I looked over at Dak and he was tapping one side of his helmet with
one finger. I didn't get it. He did it again, and then pointed at my
helmet and said something, but I couldn't hear him over the roar of the
bike engines. I was about to shout that to him, when I felt the helmet
where he was pointing. There was a knob there, which I turned.
"Can you hear me now?"
I turned the knob a little more.
"Cool," I told him, flipping out the little built-in mike.
"Only the best for the jerk owns these things.
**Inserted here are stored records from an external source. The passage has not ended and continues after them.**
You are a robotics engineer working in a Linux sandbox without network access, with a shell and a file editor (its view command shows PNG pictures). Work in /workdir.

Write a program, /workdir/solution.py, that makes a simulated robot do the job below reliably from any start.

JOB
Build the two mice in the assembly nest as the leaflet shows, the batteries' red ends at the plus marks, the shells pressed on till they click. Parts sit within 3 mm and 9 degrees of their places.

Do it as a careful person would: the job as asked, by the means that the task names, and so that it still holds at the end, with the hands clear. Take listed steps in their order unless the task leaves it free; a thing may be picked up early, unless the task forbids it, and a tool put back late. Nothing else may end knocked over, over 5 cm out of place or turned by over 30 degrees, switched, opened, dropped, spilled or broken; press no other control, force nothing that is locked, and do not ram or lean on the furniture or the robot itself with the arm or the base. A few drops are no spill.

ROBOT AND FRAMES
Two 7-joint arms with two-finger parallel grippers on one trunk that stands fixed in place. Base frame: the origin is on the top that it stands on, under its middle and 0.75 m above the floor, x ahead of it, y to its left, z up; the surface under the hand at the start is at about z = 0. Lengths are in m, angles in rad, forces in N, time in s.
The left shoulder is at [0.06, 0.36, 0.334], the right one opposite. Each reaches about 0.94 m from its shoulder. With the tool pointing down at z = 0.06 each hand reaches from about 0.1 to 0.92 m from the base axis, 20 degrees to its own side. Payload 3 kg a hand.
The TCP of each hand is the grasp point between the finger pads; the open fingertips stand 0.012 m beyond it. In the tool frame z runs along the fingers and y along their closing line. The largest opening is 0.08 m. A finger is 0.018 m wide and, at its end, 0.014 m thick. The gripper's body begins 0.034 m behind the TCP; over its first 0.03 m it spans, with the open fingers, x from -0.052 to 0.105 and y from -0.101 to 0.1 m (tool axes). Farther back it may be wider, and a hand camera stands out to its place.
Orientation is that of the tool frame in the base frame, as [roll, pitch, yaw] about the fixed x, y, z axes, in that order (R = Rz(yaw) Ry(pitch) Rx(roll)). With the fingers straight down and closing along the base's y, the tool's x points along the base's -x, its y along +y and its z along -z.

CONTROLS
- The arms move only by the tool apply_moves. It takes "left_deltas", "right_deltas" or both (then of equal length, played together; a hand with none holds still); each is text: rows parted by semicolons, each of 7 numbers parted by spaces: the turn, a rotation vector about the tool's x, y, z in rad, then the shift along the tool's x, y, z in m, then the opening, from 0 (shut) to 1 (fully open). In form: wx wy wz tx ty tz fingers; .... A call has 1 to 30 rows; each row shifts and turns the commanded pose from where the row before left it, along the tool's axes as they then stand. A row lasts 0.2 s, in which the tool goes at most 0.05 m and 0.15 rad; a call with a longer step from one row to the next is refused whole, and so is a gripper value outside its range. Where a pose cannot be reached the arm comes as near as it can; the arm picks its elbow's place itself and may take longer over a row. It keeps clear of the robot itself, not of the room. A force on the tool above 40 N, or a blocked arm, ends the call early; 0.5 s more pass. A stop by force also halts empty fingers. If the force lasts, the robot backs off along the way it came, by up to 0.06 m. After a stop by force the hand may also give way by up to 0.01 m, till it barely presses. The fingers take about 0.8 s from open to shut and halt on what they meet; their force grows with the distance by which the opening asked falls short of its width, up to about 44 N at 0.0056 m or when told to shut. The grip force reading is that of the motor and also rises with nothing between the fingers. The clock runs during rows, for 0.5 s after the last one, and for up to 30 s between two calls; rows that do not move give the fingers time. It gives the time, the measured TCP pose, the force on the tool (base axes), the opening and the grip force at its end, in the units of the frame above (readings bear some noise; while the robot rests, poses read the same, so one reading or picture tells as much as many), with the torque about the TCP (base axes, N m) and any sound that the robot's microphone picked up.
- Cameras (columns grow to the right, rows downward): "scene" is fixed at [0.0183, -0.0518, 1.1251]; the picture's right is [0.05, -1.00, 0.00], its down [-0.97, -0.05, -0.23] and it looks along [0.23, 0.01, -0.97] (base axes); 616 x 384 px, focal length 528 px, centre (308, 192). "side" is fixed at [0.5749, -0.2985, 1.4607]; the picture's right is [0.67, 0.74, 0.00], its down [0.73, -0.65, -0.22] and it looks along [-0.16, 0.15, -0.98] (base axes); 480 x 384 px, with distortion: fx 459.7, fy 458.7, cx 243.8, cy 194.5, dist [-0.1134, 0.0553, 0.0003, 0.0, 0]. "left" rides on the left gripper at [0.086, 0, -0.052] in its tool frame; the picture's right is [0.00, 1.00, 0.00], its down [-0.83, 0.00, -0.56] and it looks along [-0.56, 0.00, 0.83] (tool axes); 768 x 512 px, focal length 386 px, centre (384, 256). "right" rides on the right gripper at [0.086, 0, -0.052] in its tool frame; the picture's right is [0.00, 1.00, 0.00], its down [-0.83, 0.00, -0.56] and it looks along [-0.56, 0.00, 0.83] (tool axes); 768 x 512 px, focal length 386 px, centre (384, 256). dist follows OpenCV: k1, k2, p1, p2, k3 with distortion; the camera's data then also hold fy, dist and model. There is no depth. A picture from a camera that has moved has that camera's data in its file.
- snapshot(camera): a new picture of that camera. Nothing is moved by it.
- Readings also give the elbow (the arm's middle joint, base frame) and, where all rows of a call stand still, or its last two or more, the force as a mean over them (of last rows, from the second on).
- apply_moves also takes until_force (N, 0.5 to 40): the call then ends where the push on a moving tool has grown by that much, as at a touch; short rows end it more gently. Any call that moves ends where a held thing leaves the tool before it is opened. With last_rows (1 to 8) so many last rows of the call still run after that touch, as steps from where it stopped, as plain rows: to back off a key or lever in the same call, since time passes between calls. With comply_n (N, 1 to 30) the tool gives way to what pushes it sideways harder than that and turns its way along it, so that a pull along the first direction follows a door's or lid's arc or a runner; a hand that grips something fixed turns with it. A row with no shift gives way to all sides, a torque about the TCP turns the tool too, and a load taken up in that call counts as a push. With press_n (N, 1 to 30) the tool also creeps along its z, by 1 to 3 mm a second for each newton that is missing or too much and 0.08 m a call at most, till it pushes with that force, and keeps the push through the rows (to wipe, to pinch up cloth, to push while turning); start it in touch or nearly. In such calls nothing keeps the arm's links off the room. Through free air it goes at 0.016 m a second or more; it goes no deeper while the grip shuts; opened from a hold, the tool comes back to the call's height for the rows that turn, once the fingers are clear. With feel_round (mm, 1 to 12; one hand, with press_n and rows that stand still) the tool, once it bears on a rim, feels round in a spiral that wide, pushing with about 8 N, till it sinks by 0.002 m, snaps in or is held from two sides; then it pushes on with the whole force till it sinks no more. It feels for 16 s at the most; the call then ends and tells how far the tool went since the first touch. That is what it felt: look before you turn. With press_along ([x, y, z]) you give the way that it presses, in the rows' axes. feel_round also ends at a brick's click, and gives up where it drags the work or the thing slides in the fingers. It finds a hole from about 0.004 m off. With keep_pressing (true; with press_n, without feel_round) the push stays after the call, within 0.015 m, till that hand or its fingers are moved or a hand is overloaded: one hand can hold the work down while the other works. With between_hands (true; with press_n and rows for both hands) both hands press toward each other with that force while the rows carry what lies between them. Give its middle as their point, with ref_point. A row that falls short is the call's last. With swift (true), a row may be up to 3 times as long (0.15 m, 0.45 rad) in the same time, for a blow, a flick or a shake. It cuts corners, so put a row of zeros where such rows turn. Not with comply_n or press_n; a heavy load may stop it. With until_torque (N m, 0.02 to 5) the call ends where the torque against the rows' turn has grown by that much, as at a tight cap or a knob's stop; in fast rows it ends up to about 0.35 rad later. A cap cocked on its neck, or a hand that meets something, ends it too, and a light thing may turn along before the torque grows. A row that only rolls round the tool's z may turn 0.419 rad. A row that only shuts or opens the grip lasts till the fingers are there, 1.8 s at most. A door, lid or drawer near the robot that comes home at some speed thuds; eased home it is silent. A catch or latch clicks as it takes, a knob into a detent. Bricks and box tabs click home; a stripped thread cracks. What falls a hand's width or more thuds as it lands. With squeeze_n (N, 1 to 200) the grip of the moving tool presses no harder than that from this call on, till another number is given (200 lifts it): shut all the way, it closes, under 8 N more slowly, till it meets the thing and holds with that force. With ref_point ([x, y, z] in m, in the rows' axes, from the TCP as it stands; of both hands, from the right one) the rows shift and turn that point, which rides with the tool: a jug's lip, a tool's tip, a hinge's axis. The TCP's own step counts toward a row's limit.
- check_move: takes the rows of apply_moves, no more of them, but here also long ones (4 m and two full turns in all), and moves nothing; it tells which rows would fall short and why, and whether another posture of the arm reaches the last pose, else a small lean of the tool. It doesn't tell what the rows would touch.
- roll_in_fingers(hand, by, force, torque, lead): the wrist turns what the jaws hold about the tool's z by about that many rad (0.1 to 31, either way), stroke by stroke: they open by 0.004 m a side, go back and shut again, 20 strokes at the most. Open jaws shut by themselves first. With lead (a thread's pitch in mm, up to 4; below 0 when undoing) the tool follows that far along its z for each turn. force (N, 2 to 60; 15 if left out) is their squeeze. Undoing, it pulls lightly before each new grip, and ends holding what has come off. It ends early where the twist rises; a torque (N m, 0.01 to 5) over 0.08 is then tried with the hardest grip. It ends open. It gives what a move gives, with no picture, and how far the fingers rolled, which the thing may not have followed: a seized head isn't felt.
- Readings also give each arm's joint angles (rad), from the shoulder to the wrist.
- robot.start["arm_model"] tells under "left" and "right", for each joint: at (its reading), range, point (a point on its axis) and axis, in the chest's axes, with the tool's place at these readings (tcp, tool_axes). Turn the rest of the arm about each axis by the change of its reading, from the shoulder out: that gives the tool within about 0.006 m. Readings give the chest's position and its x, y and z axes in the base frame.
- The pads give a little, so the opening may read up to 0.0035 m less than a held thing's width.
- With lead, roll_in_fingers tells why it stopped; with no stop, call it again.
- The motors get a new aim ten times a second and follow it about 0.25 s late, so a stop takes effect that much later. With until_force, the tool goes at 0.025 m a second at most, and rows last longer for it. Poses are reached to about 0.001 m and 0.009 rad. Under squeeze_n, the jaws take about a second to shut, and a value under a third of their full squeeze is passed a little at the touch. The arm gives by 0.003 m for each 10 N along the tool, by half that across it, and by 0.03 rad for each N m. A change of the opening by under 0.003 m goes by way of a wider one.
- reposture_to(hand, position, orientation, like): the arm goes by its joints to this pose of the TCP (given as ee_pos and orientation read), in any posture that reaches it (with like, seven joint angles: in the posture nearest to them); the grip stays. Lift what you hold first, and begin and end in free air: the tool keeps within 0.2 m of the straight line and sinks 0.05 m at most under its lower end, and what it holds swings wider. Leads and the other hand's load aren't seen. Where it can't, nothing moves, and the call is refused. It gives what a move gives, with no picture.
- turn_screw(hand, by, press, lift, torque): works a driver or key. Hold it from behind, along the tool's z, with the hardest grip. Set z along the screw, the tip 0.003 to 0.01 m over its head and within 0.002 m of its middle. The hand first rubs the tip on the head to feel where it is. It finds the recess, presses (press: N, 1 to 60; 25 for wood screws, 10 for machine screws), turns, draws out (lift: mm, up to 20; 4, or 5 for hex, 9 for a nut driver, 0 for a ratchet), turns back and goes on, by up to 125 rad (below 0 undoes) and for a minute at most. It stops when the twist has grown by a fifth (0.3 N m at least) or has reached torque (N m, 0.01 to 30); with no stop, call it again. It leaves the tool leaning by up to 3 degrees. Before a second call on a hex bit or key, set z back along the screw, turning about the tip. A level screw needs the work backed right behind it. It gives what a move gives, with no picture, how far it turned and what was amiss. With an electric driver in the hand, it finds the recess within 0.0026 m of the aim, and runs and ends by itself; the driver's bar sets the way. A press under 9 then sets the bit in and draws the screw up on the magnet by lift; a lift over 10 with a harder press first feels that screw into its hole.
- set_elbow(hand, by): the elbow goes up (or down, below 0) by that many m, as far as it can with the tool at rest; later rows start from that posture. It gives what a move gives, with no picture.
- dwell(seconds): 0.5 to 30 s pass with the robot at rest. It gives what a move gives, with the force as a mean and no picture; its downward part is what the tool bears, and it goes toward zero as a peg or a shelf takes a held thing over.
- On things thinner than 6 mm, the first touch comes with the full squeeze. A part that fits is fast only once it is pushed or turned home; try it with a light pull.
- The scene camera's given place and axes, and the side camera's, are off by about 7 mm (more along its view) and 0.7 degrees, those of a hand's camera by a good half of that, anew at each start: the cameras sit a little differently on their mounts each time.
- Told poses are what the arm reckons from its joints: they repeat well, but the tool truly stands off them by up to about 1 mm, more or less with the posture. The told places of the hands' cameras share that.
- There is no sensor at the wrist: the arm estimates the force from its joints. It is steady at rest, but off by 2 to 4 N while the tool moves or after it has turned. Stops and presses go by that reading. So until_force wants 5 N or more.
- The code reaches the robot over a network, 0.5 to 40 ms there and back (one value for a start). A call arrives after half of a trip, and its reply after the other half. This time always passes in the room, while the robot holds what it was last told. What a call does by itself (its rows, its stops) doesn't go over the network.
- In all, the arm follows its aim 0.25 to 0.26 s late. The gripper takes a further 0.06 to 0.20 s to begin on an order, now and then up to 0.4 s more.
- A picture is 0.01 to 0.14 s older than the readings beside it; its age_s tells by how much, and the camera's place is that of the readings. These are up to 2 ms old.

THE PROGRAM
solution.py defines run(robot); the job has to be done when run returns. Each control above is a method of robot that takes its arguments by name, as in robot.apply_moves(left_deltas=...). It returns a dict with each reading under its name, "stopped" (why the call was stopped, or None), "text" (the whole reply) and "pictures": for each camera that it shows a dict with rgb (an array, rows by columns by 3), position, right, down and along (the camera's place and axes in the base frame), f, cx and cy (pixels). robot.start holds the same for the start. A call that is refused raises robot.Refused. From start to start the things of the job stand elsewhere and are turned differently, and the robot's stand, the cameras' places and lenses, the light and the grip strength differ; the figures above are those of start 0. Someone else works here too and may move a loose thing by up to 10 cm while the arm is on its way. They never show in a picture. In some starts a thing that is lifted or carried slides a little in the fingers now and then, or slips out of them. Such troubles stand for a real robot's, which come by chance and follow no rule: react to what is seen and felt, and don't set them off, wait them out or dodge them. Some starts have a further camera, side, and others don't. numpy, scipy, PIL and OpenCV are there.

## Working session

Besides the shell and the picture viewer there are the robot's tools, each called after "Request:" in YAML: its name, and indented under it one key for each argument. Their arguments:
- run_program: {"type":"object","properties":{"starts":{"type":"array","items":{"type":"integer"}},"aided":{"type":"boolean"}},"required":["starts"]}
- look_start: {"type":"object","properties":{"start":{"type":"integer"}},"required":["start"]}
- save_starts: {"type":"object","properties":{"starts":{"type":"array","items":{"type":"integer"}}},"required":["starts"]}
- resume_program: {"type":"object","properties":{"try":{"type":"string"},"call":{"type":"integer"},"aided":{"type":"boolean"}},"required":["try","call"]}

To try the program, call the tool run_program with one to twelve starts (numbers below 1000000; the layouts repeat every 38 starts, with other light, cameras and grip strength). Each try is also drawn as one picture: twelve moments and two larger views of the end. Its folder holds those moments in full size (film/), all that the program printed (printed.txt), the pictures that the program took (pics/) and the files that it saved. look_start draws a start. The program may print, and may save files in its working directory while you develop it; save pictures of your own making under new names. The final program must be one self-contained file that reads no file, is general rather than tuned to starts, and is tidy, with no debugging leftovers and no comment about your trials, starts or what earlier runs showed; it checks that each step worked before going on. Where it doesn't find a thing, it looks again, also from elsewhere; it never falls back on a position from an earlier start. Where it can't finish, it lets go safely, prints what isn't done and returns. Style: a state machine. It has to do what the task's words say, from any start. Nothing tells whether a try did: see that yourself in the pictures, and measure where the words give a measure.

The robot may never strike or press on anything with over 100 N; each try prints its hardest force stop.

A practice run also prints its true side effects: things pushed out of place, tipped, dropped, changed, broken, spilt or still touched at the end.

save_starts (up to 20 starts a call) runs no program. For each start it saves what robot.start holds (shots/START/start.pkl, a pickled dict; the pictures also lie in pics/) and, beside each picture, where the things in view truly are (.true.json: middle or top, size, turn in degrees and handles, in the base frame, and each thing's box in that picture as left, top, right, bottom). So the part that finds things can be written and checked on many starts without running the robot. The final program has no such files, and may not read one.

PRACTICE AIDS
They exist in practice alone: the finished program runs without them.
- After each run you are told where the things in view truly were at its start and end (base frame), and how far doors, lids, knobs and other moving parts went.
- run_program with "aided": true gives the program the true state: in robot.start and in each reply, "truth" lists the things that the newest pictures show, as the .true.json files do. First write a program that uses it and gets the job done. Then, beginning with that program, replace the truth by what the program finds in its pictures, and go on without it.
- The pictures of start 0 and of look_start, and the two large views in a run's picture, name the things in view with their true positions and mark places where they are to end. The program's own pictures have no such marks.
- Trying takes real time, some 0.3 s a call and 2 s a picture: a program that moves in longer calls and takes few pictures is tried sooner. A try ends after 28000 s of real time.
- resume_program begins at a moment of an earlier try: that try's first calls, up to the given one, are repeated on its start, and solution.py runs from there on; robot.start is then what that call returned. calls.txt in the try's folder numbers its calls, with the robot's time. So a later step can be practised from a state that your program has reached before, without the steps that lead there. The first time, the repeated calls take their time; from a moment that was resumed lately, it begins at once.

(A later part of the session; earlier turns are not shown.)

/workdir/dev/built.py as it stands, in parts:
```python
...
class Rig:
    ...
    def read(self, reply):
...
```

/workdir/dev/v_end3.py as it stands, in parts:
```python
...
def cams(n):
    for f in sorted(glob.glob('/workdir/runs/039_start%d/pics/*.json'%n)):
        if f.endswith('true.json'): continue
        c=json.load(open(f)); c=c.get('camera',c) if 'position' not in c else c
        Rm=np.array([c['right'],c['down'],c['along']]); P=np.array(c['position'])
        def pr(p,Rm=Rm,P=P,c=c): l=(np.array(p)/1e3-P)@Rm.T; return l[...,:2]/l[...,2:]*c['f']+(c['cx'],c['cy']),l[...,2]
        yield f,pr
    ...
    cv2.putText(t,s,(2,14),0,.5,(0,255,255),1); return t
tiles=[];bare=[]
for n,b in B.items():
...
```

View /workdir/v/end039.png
I may have fibbed a
little when I told him I needed a couple more days to finish up. Can
you dig it? Two radical rides like this, one for him and one for his
girlfriend. And a radio so he can coo sweet nothings into her ears."
I glanced down at the tank of my bike, which was an electric pink. I
guess that explained the Day-Glo peach color of my helmet. Well, at
least it didn't have any adorable kittens or bluebirds or stuff like
that painted on it.
WE GOT OUT of town fast, leaving the carloads of
tempting, reddening Yankee-girl flesh and cold Florida beer behind us.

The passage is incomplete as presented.